Wouldn't it be more fitting to say that God is great and 'everywhere' (literally from a Hindu perspective) and just pray in the open without directing your prayer to a specific lifeless idol?

In Islam we have the Kaba towards which we face, however it doesn't represent God in any way. It's a sense of direction through which we are prevented from praying towards other things, like the graves of whom we consider to be good people, like that of our Prophet and thereby commit idolatry.

What is the difference between praying in open space or looking at a Murti/Kaba, if Ishwar is Omnipresent?
 

Satyamavejayanti

Well-Known Member
F0uad;2905622]If you say for example: all Cows are God and then have a Cow-Statue before you when you pray it seems to me that it defiantly looks like Idol-worship, now someone can say ''It isn't'' and i am willing to belief that person but would it not be better to remove the whole ''statue or idol'' in the first place when you pray and pray to a formless god (if you belief he is formless) even if its a ''respected or loved figure''.

I know this reply is not for me, sorry if I offend. I can say the same for the KABA, its Idol worship.
 

idea

Question Everything
... praying in open space ...

I do think that some places are more spiritual than others - sure you can pray anywhere, but you will probably have a more spiritual experience if you are in some quiet peaceful environment... many prayers in the Bible happen in mountains...

Matthew 14:23 And when he had sent the multitudes away, he went up into a mountain apart to pray: and when the evening was come, he was there alone.

mountains are spiritual places for me too (I grew up in the mountains).
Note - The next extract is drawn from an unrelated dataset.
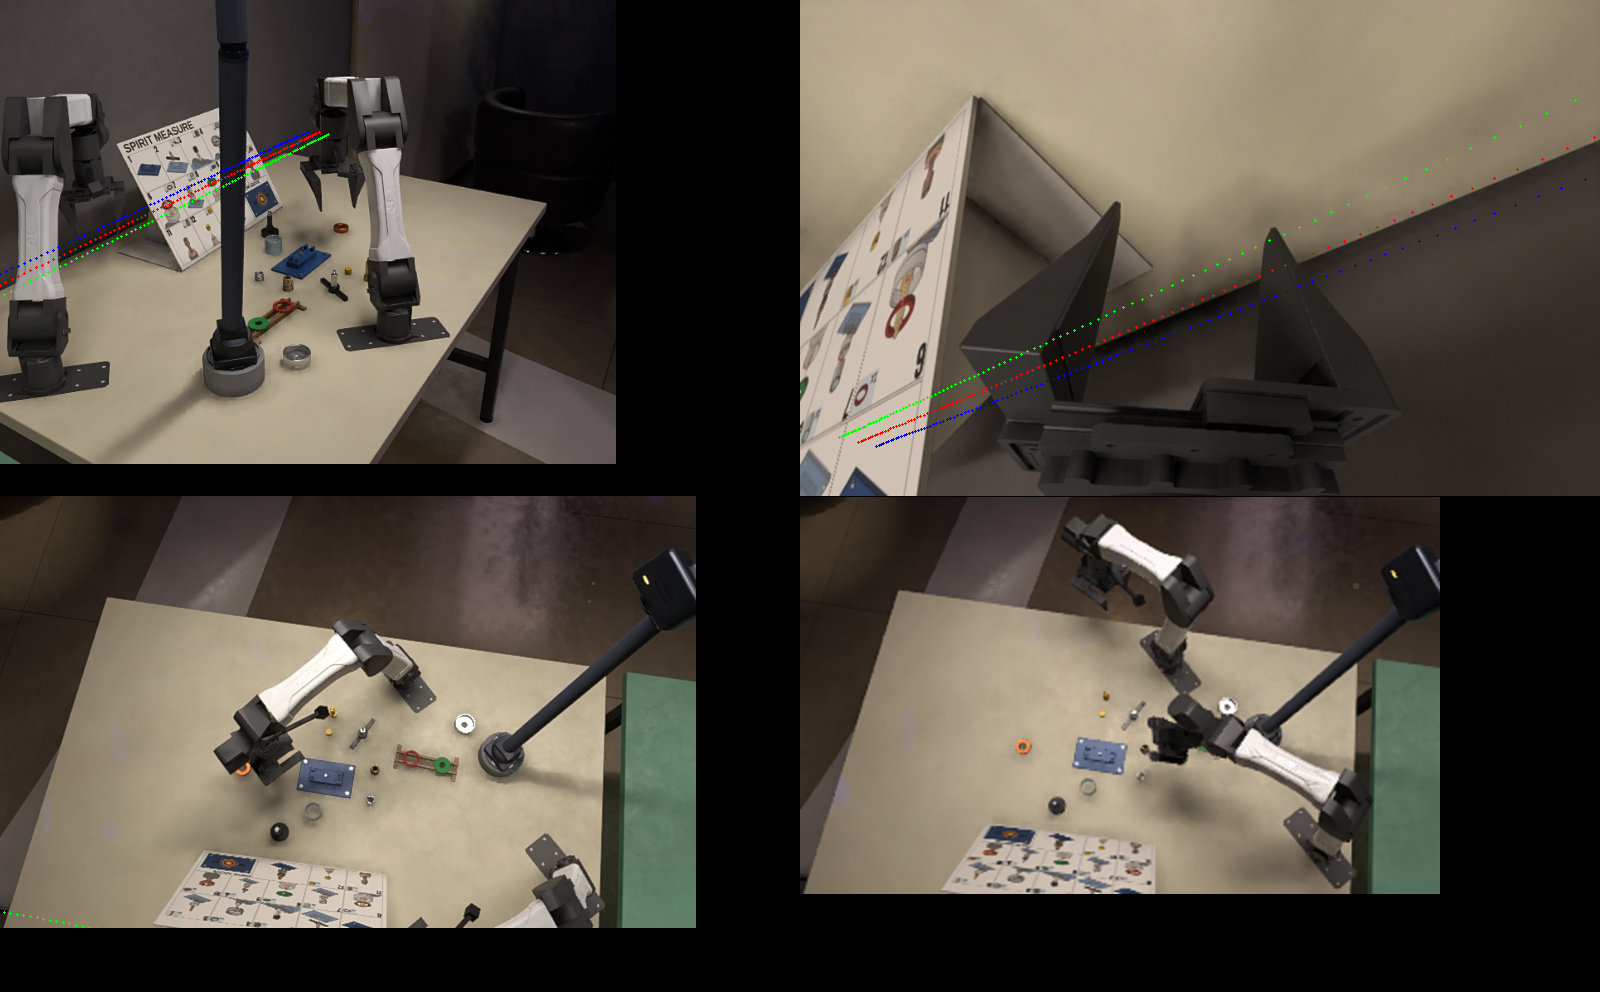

We also have temples that are cept clean/bright/pure/quiet as holy places of prayer.
 

Satyamavejayanti

Well-Known Member
I do think that some places are more spiritual than others - sure you can pray anywhere, but you will probably have a more spiritual experience if you are in some quiet peaceful environment... many prayers in the Bible happen in mountains...

Matthew 14:23 And when he had sent the multitudes away, he went up into a mountain apart to pray: and when the evening was come, he was there alone.

mountains are spiritual places for me too (I grew up in the mountains). We also have temples that are cept clean/bright/pure/quiet as holy places of prayer.

I don't think any particular place is more spiritual then another, your thinking brands one place of worship as spiritual and another as not.
A spiritual experience is not bound by geography.